A few words of Gaelic from Maggie May, and the sentence was never finished.
“I’m afraid, Willie,” said Mackenzie, “your city method of loading guns and our rural way present some slight differences. But away you go and wash, the whole lot of you; dinner will be ready in half-an-hour.”
And dinner was. And such a dinner! Willie felt a happy man now. Clear soup to trifle with as a commencement; then salmon that, but the day before, had been sporting in the clear waters of the sunny Don; partridges, and a small turkey to follow, with all the usual vegetable fixings—what could heart of even so mighty a Nimrod as Willie Munro desire better than that?
. . . . . .
It was long past nine o’clock, and the moon’s rich light was falling on woods and valleys, when the two students, bidding their kindly entertainers good-bye, started to walk home to the old farm of Kilbuie.

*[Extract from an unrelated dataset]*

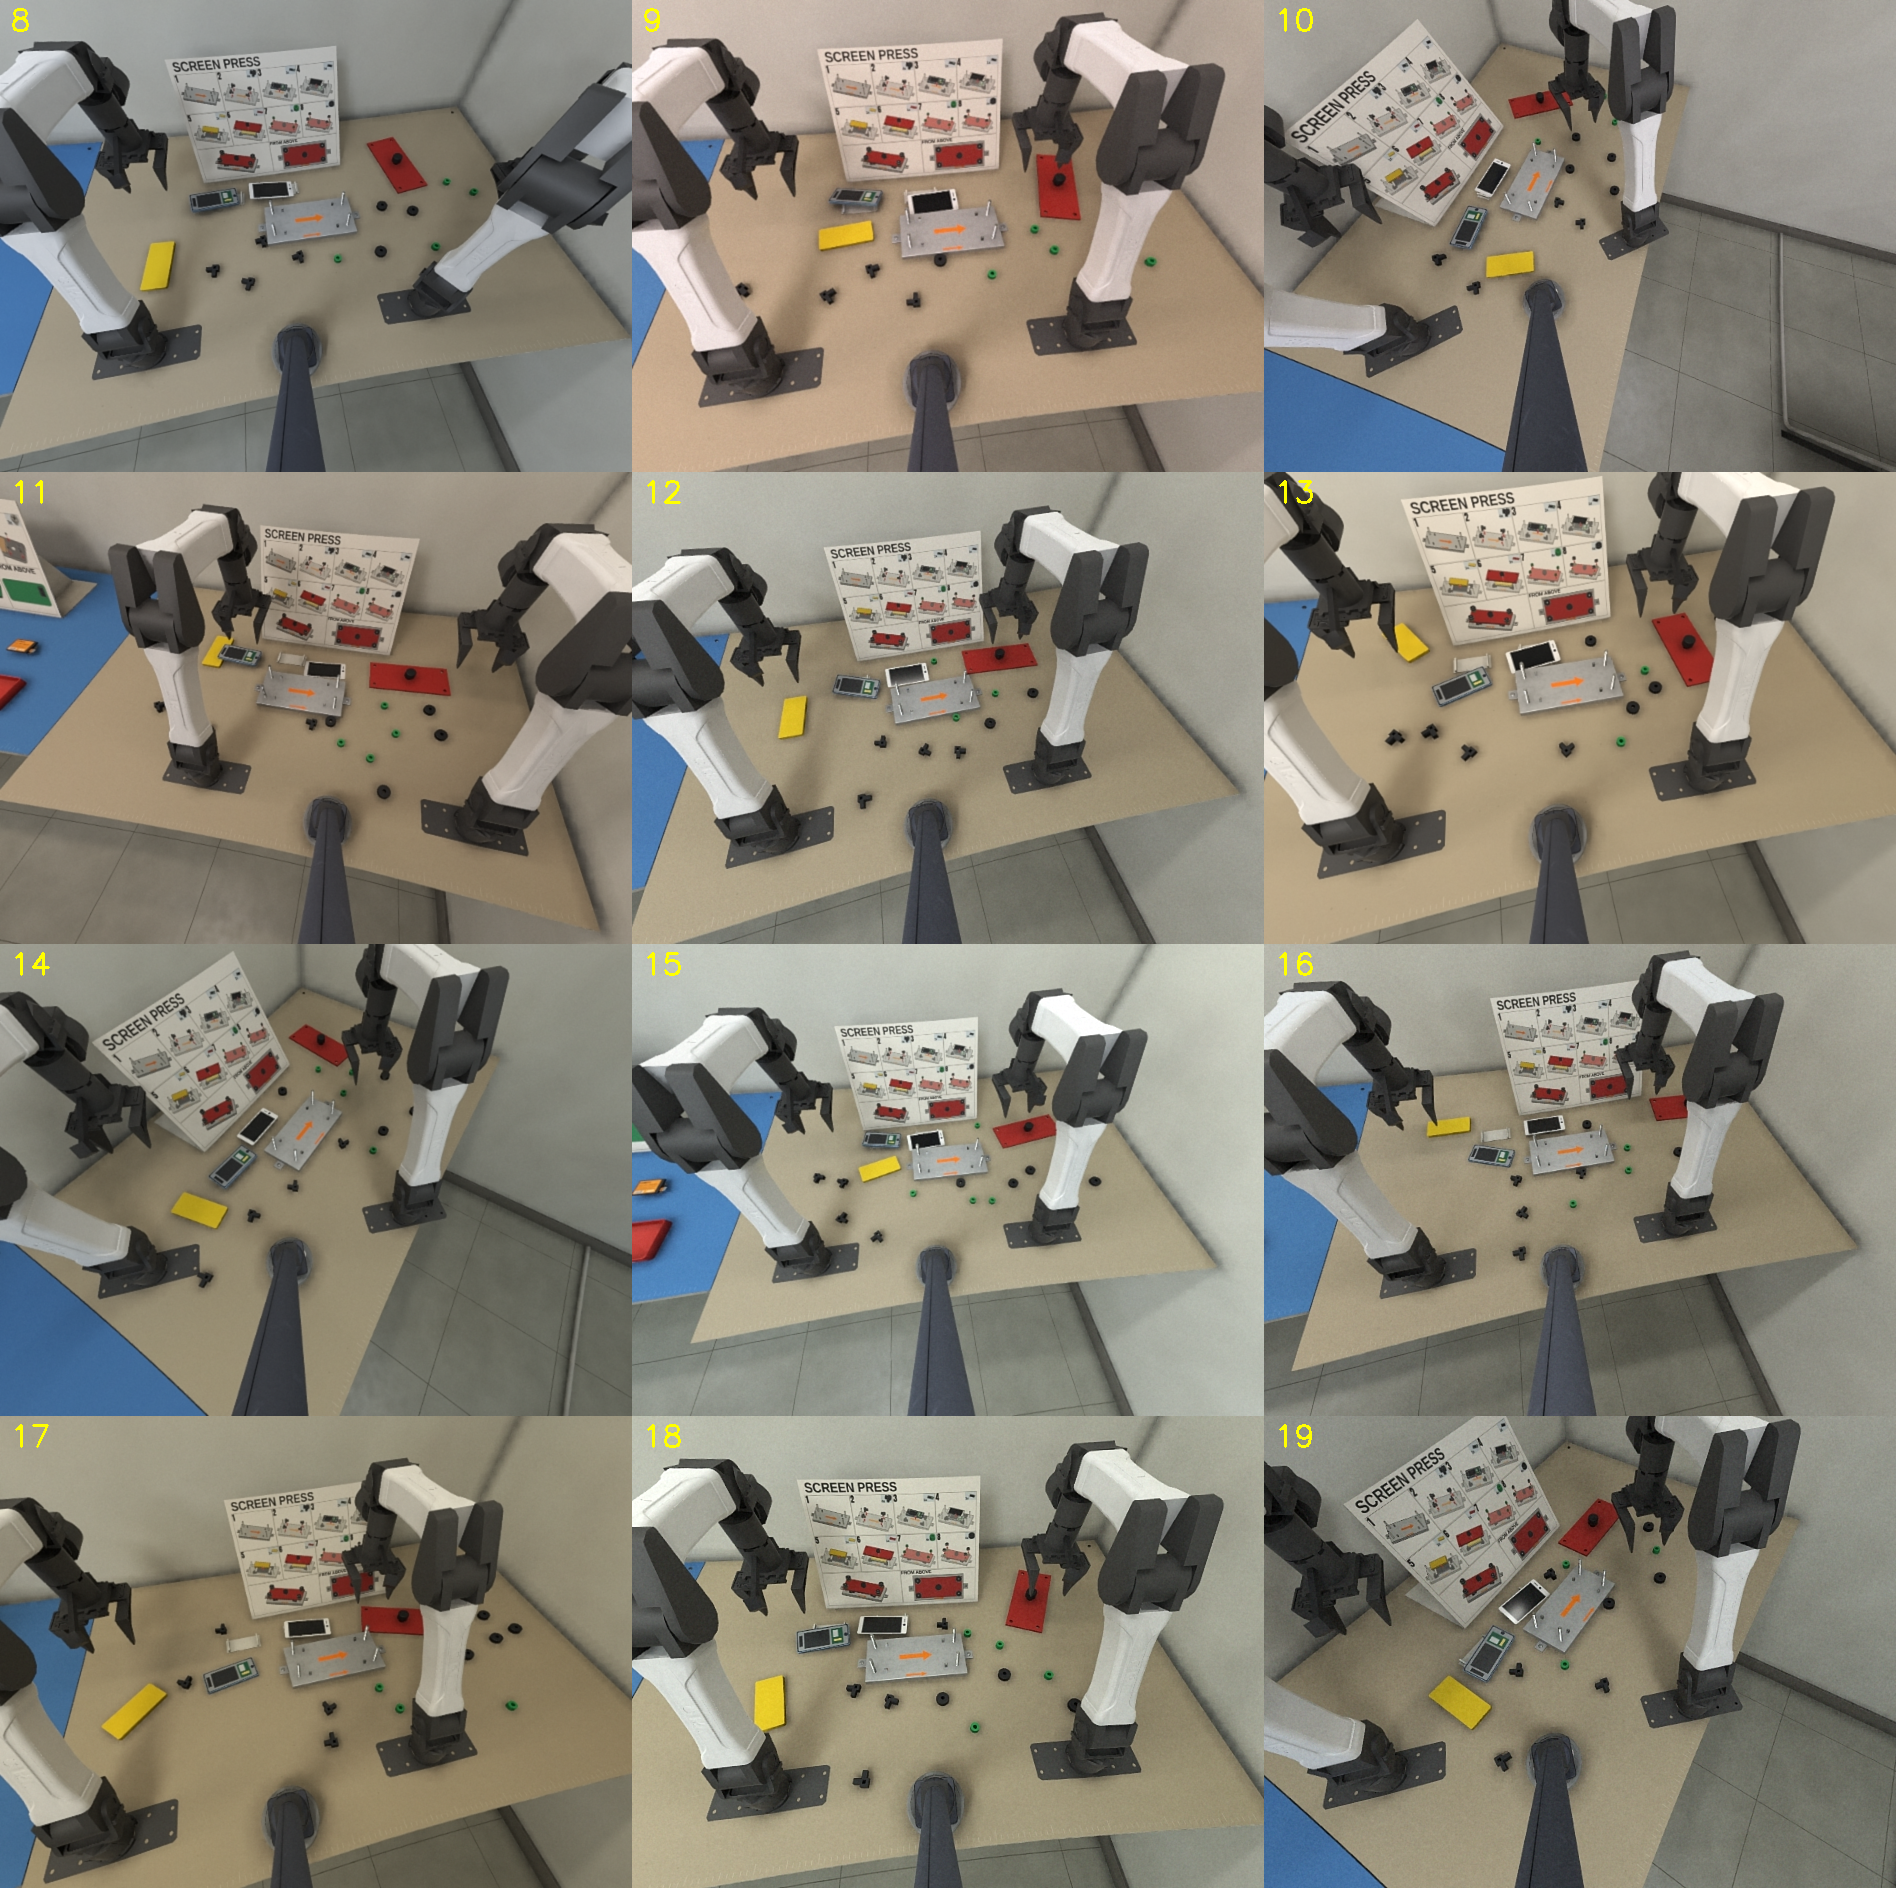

“I feel very contented and happy, Sandie,” said Willie, when they at length reached the long loanings, and saw the lights from Kilbuie windows blinking bonnily over the garden. “Very contented and happy. There certainly are a few advantages in living in a city, but, ah! give me a farmer’s life in preference to any. I do believe I shall ask my dad to make me a farmer.”
“Well,” sighed Sandie, “it is all right when things go well; but, alas! my dear father has had losses that would have driven many a man distracted. Ha! here comes Tyro to bid us welcome. Down, doggie, down, boy, down. Good dog! did you think we’d never return again any more?”
My English readers will not, I trust, feel shocked when I tell them that the boys really enjoyed the nice little supper that Elsie had spread for them by the roaring kitchen-fire. They were not gluttons, but remember they had had a long walk since dinner, and that the air of the Don-side Highlands is so strong and pure, that to be out in it for even a couple of hours is to secure the appetite of a lion-hunter.
. . . . . .
It was eight o’clock next morning before either awoke, and, considering the exertions of the previous day, this is not to be wondered at. But when they did at last draw the blinds and look out, they were surprised, agreeably or otherwise, to find that, during the night, a heavy snowstorm had fallen, and that the snow was still coming steadily down. There had been no wind, however, and it had not drifted.